Trouts Fly Shop contributed a $1,000 first prize; World Fishing Network donated $2,000 and prizes for filming rights. Eager guides and competitors will provide the enthusiasm for an activity that, as the film crew attests, gains increasing popularity across the nation.

All of this serves chiefly as an angler’s pow-wow for an initiative that began several years ago with a $400,000 grant to the Greenway Foundation to study what is called River North, from Confluence Park to the northern city limits.

More recently, Trout Unlimited announced a memorandum of understanding with South Suburban Parks and Recreation and the city of Littleton for a study of an extended reach of the river downstream from C-470.

North of this is a jumble of broken concrete, discarded tires and assorted trash that has plagued the river for as long as anyone can recall.

“We’d like to see the Platte turned into a recreational playground, a place that would attract tourists as well as residents, much like with Salida and Durango,” said Michael Hobbs, president of the Denver Chapter.

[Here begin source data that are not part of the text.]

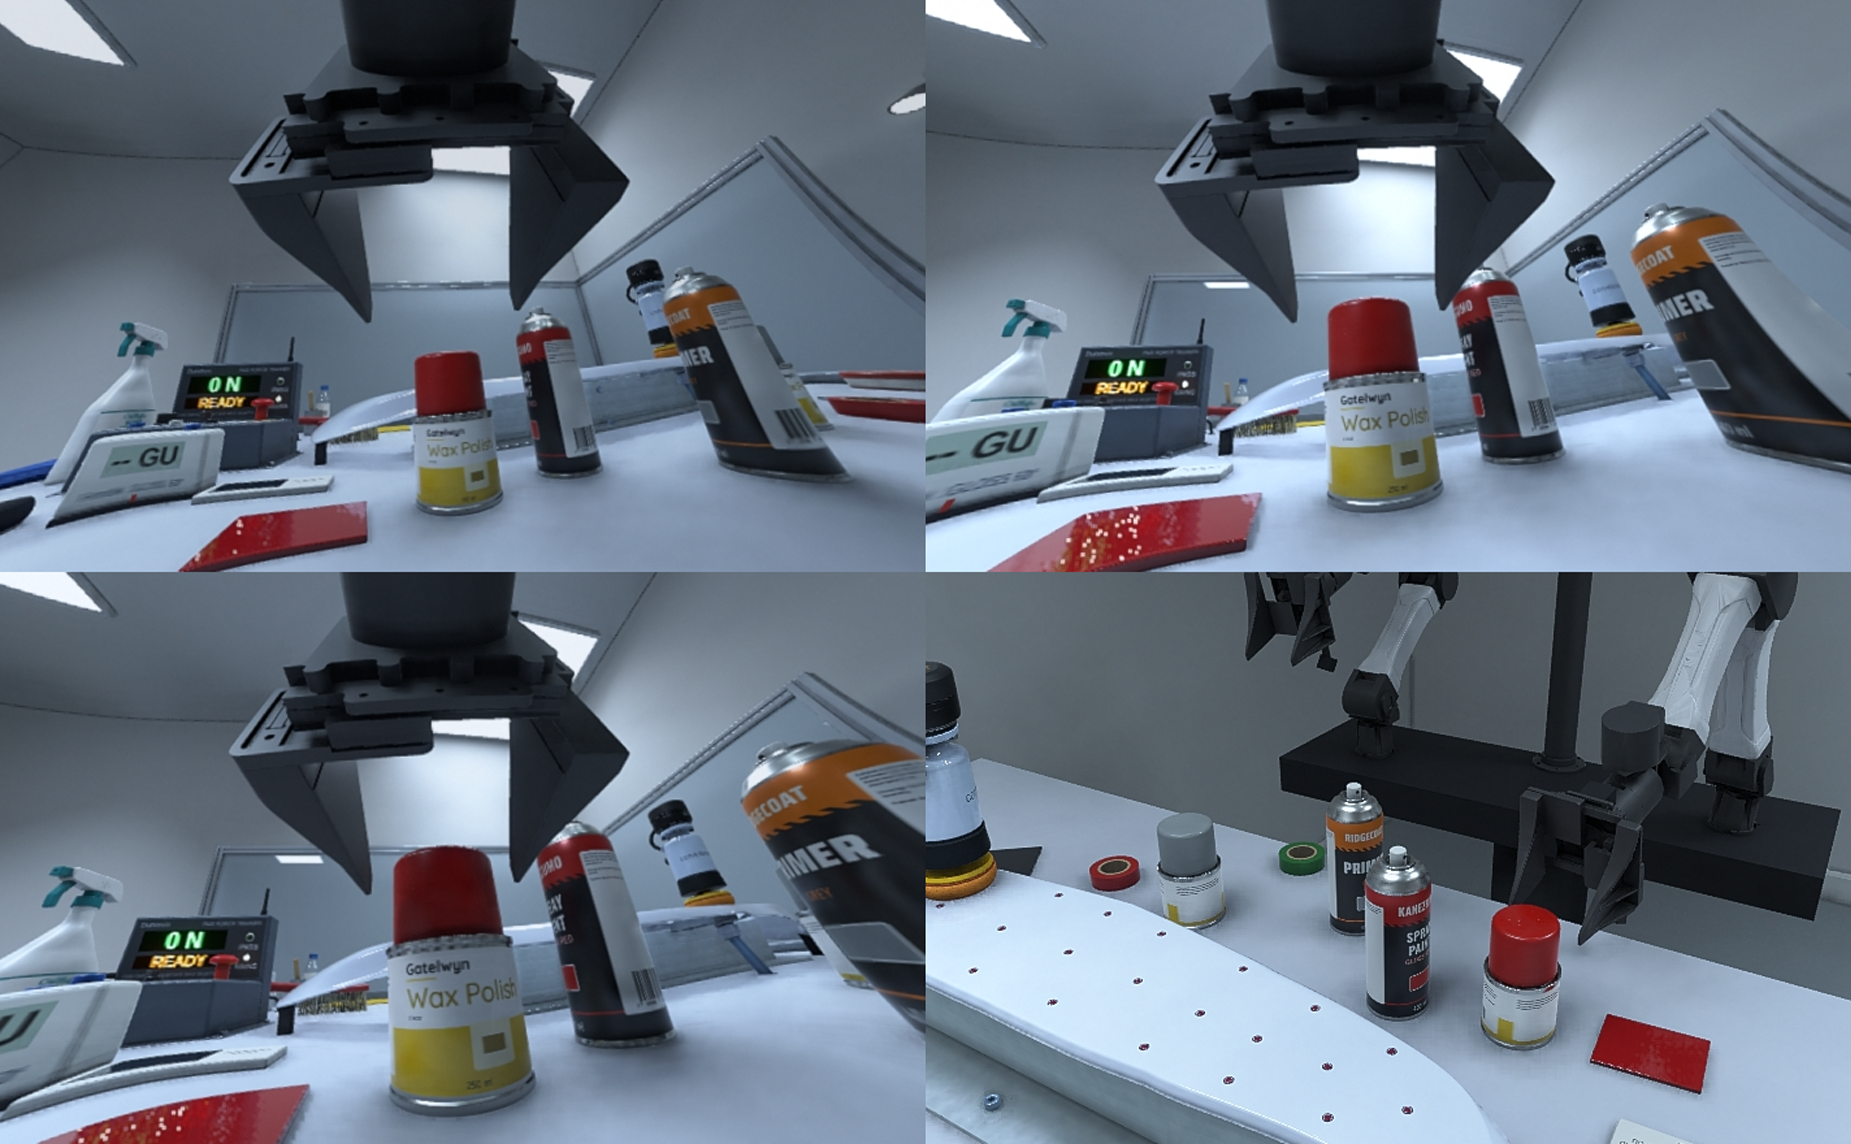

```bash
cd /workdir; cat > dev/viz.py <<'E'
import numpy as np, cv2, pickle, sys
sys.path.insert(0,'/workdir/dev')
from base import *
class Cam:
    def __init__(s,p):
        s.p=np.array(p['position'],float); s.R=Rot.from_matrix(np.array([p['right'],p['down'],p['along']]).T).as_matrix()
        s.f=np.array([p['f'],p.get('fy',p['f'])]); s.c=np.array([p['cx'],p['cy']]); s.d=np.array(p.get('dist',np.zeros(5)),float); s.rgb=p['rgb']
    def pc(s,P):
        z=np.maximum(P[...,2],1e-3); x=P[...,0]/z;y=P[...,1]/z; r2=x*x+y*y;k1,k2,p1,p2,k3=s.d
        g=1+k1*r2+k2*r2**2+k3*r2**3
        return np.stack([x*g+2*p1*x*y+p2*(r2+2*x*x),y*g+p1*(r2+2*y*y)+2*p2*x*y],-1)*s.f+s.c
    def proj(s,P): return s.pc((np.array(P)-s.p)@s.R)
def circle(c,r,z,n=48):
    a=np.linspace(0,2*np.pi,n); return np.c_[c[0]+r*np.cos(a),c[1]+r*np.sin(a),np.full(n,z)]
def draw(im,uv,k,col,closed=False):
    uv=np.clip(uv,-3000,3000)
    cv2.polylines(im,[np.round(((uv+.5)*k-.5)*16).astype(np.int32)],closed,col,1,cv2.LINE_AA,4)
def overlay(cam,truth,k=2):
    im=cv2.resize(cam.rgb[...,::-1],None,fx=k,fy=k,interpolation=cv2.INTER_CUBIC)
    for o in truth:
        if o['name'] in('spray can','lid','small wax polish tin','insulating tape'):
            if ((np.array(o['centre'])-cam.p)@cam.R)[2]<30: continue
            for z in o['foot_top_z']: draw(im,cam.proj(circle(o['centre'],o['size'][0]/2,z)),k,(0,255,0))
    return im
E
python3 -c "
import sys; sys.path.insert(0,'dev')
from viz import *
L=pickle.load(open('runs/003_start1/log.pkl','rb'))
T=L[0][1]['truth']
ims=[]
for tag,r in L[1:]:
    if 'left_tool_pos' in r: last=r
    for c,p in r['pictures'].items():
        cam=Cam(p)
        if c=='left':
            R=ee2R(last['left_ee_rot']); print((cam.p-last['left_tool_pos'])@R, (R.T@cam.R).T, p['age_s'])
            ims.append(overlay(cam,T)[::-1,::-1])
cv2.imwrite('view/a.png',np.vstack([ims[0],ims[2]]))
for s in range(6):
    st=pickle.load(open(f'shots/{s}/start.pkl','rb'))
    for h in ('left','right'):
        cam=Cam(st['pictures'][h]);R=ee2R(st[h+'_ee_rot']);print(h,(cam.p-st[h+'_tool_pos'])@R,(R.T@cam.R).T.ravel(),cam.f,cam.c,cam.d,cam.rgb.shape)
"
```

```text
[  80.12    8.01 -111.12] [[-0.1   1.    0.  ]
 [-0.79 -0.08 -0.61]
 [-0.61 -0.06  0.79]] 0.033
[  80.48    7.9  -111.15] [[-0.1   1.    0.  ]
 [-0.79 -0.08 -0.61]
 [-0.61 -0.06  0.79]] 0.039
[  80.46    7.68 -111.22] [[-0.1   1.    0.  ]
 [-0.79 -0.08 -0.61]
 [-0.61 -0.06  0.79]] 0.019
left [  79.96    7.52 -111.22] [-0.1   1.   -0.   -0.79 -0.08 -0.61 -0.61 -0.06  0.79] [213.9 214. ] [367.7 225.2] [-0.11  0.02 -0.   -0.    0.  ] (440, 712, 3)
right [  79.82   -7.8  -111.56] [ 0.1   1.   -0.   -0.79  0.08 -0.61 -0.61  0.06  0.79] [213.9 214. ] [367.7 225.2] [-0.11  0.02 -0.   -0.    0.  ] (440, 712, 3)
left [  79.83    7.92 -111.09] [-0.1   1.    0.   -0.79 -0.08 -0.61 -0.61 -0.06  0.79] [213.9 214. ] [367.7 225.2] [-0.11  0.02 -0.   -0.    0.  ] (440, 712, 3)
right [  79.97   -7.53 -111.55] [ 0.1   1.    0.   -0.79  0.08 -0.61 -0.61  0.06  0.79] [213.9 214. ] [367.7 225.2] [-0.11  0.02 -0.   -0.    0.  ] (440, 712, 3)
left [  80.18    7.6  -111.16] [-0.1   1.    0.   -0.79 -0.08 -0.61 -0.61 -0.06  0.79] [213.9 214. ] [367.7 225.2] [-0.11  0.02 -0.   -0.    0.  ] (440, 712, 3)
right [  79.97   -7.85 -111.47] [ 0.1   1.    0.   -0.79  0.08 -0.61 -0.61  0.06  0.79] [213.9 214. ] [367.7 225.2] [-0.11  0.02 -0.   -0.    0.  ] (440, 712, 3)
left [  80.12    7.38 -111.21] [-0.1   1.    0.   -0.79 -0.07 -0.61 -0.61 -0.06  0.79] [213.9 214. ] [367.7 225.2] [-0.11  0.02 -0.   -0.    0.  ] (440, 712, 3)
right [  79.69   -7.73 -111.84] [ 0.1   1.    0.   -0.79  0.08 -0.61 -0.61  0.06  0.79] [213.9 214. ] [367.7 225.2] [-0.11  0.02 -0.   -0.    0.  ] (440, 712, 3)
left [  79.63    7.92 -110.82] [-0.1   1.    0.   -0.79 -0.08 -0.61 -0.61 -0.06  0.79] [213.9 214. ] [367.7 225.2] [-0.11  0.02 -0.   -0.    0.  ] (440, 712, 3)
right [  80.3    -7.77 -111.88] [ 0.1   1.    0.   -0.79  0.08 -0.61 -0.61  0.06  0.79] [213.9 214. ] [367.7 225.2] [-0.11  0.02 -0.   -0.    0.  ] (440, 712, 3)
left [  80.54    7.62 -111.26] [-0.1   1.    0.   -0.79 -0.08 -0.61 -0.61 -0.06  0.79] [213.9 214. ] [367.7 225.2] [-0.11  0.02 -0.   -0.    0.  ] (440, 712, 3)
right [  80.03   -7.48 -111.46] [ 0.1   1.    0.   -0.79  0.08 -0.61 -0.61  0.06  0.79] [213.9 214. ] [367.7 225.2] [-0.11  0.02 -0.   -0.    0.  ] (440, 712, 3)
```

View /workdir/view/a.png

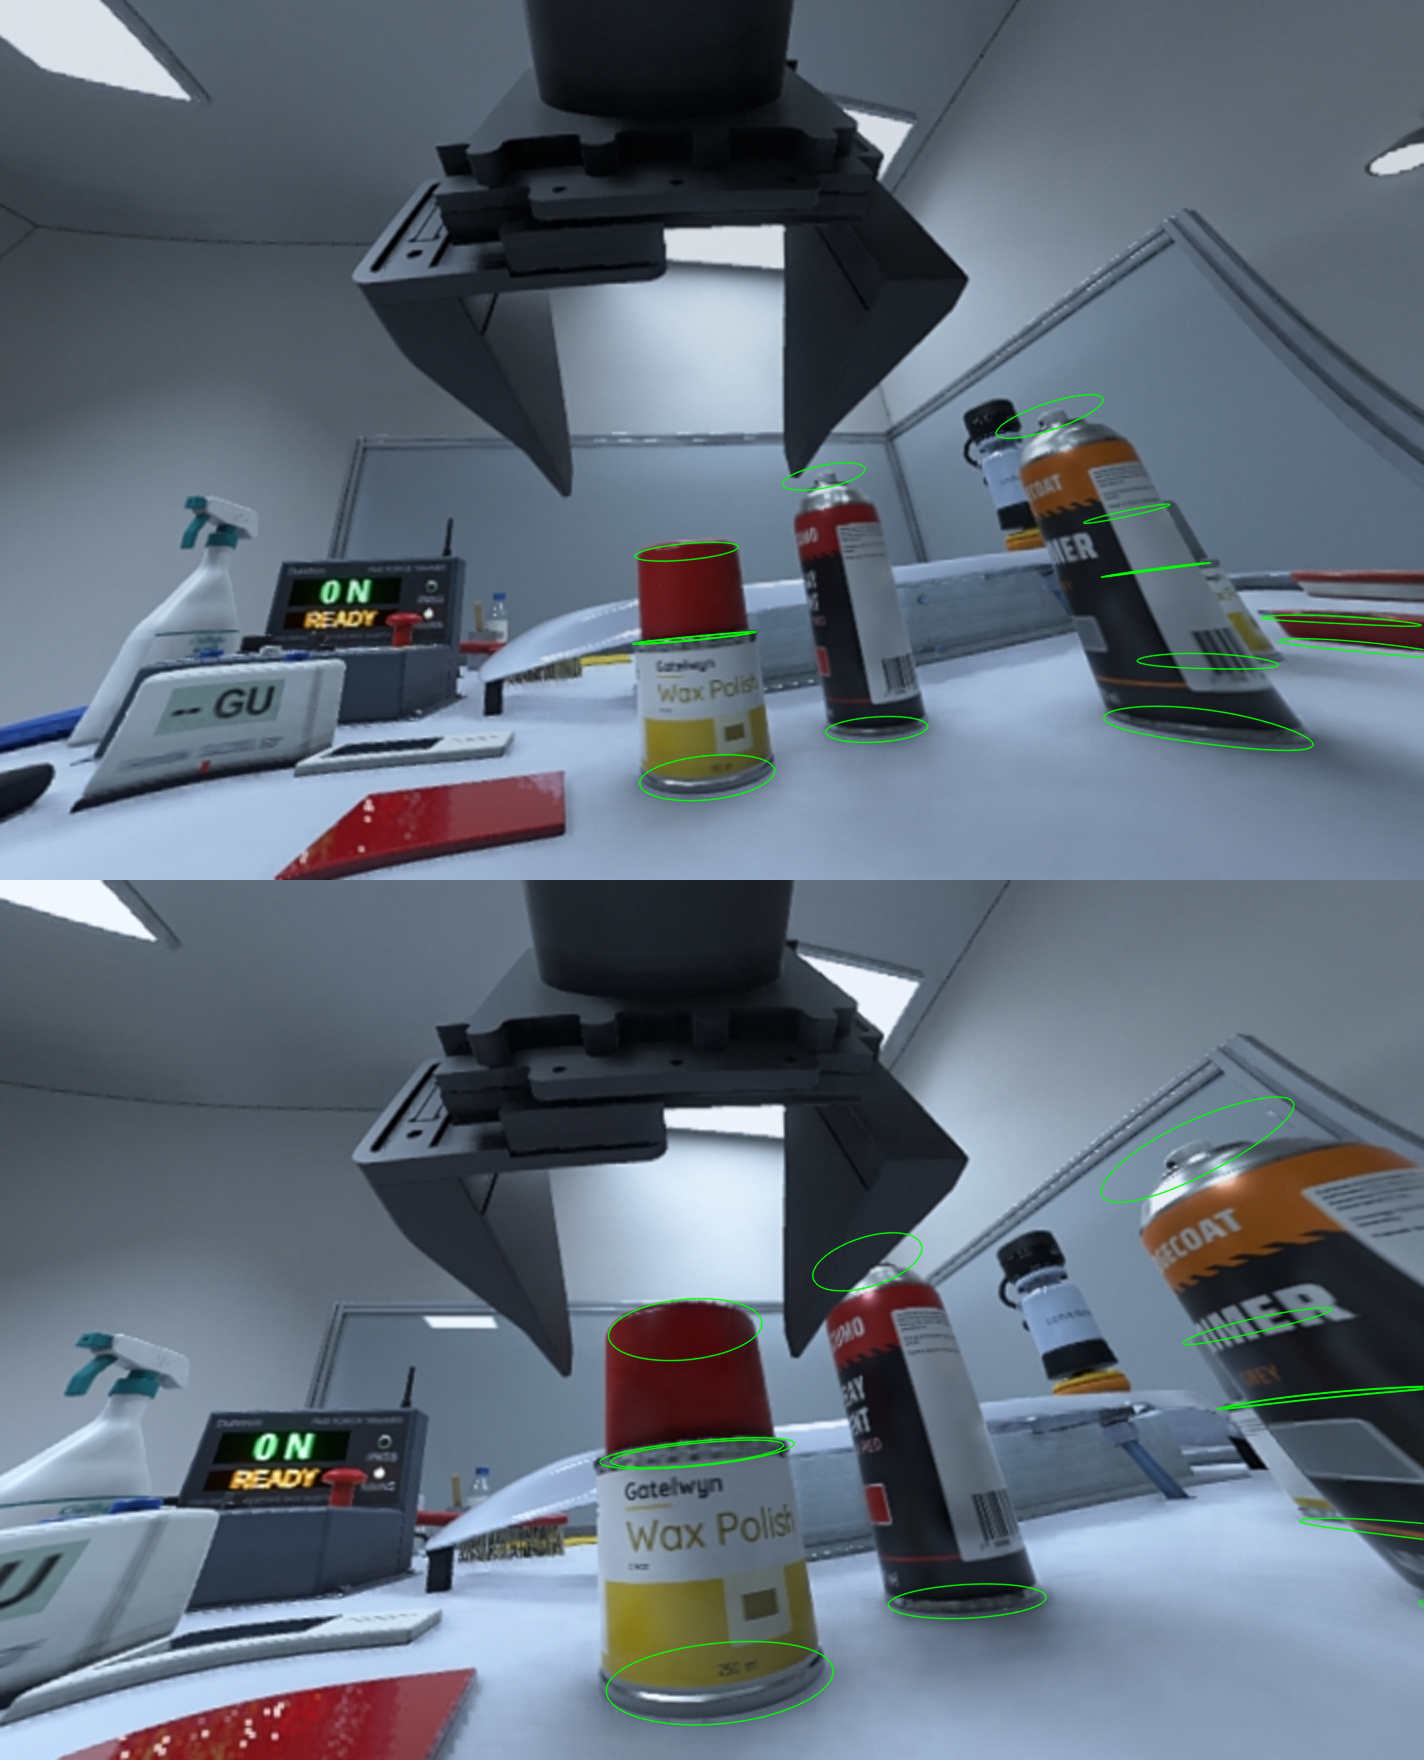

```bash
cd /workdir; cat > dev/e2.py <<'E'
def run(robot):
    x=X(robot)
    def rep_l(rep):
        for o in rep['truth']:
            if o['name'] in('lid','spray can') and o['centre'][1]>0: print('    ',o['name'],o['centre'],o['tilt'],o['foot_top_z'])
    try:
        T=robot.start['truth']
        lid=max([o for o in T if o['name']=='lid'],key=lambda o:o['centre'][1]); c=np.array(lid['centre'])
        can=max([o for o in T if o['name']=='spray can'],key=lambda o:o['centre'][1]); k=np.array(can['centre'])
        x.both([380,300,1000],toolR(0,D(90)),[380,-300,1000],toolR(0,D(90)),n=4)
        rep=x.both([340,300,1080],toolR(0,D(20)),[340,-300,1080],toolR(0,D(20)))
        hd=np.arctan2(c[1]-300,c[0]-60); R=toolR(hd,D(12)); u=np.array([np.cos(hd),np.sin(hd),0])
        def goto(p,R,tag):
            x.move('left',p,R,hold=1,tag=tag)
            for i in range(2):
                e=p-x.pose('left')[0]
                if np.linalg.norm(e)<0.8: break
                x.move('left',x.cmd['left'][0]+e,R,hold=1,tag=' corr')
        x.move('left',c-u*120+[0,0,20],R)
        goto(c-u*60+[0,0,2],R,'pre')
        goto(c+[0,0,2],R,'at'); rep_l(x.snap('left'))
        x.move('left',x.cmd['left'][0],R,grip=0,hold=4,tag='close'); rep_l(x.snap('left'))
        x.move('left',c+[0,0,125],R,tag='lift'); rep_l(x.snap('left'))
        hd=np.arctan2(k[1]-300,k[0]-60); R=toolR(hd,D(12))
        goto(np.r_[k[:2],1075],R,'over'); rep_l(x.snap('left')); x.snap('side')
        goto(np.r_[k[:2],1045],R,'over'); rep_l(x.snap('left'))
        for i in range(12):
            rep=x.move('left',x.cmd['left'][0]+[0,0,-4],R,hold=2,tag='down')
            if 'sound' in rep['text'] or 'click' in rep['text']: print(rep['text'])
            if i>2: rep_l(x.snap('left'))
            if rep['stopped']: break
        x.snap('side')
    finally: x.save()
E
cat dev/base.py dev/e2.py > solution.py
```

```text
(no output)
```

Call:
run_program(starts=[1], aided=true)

It is an endeavor that will take time, an estimated 10 years, and more money than any such project in state history. But there is plenty of muscle and desire gathered in an all-star lineup of proponents: the Denver and Cutthroat chapters of TU, Greenway Foundation, Division of Wildlife, Environmental Protection Agency, Urban Drainage, Confluence Kayakers, Army Corps of Engineers, Denver Parks and the city and county of Denver.

All have joined to draft the River South Greenway Master Plan, a new blueprint for cleanup and development. A public meeting to take comments is scheduled for 7-9 p.m. Sept. 9 at Overland Golf Course, 1801 S. Huron St.

This lineup is impressive, but so are the obstacles. Thus far, most of the money and planning has been directed toward River North, which has by far the poorest water quality and the least potential for fishing. DOW this year stocked some hybrid cutthroat trout in the 4 miles below Chatfield, where water quality is good, but not without problems.

“For 72 days last winter, the river essentially was dry, with just 5 cubic feet per second coming out of the reservoir,” Hobbs said. “We’re not going to spend $200,000 on design and another $1 million to improve a stream that essentially dries up.”

A solution, Hobbs suggests, might lie with the much-discussed Chatfield reallocation plan or cooperative agreements with municipalities and irrigators.

For now, proponents are left to plan, and dream.